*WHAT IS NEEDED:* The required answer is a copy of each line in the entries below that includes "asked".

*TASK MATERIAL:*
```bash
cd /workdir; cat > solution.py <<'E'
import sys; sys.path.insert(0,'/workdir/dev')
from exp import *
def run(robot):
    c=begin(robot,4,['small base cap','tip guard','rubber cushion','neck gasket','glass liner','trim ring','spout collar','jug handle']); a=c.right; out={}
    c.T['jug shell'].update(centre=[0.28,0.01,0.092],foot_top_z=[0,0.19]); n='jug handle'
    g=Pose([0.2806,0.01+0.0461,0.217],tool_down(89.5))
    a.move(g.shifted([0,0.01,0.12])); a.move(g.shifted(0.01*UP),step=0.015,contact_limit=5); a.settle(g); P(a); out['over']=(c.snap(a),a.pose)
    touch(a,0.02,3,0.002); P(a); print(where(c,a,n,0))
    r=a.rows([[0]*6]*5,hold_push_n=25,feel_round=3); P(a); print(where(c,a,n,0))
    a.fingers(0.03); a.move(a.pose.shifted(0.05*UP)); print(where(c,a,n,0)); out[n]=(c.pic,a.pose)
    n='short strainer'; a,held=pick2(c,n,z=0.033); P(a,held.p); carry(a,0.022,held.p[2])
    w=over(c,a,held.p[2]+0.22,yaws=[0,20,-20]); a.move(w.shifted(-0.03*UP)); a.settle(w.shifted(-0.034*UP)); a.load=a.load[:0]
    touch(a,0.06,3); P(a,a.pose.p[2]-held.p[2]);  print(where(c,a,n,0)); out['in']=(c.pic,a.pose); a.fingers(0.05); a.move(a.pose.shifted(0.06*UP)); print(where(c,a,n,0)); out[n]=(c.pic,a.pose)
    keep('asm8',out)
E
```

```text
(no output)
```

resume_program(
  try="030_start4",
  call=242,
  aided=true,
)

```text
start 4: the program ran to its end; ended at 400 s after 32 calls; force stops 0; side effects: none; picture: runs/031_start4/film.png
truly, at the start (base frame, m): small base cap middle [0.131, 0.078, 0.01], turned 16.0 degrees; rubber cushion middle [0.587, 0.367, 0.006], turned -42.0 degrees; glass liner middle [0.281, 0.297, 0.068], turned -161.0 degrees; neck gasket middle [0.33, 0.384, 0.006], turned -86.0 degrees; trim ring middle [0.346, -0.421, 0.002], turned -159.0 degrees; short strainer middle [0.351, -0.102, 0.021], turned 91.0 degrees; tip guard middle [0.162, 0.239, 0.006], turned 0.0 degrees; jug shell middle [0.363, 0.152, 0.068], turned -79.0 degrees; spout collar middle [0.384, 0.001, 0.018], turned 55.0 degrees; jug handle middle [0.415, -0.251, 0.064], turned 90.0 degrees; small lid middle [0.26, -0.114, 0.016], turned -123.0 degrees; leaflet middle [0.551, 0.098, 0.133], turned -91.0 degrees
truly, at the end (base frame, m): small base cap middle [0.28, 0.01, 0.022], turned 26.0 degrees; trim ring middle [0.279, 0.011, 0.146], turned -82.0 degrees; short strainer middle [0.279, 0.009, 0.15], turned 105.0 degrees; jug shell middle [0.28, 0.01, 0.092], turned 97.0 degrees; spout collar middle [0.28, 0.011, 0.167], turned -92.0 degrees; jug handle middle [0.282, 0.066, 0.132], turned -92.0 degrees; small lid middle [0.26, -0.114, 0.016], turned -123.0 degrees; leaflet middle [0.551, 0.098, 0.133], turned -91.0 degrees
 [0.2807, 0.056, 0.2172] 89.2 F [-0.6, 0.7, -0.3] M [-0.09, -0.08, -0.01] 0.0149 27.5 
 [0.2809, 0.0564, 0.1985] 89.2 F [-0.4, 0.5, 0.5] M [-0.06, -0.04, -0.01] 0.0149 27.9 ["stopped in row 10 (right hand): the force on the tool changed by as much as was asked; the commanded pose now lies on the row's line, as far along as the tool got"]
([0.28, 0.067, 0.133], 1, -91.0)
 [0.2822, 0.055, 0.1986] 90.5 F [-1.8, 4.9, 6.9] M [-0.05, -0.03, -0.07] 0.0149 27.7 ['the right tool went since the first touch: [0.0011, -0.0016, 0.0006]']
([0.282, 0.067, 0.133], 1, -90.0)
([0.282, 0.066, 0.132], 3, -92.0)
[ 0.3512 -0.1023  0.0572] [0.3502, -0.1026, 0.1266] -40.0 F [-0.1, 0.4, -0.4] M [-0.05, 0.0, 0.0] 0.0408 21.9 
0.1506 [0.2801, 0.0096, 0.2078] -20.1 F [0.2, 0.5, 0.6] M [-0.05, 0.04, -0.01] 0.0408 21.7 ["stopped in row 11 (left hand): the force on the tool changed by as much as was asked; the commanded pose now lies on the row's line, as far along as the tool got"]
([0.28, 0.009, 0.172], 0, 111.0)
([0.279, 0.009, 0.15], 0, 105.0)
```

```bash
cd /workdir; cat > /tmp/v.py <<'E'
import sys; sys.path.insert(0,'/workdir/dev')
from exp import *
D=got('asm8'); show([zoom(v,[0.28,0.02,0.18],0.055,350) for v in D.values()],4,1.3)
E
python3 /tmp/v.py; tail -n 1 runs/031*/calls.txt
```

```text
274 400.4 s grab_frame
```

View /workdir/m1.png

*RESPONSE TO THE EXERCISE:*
 [0.2809, 0.0564, 0.1985] 89.2 F [-0.4, 0.5, 0.5] M [-0.06, -0.04, -0.01] 0.0149 27.9 ["stopped in row 10 (right hand): the force on the tool changed by as much as was asked; the commanded pose now lies on the row's line, as far along as the tool got"]
0.1506 [0.2801, 0.0096, 0.2078] -20.1 F [0.2, 0.5, 0.6] M [-0.05, 0.04, -0.01] 0.0408 21.7 ["stopped in row 11 (left hand): the force on the tool changed by as much as was asked; the commanded pose now lies on the row's line, as far along as the tool got"]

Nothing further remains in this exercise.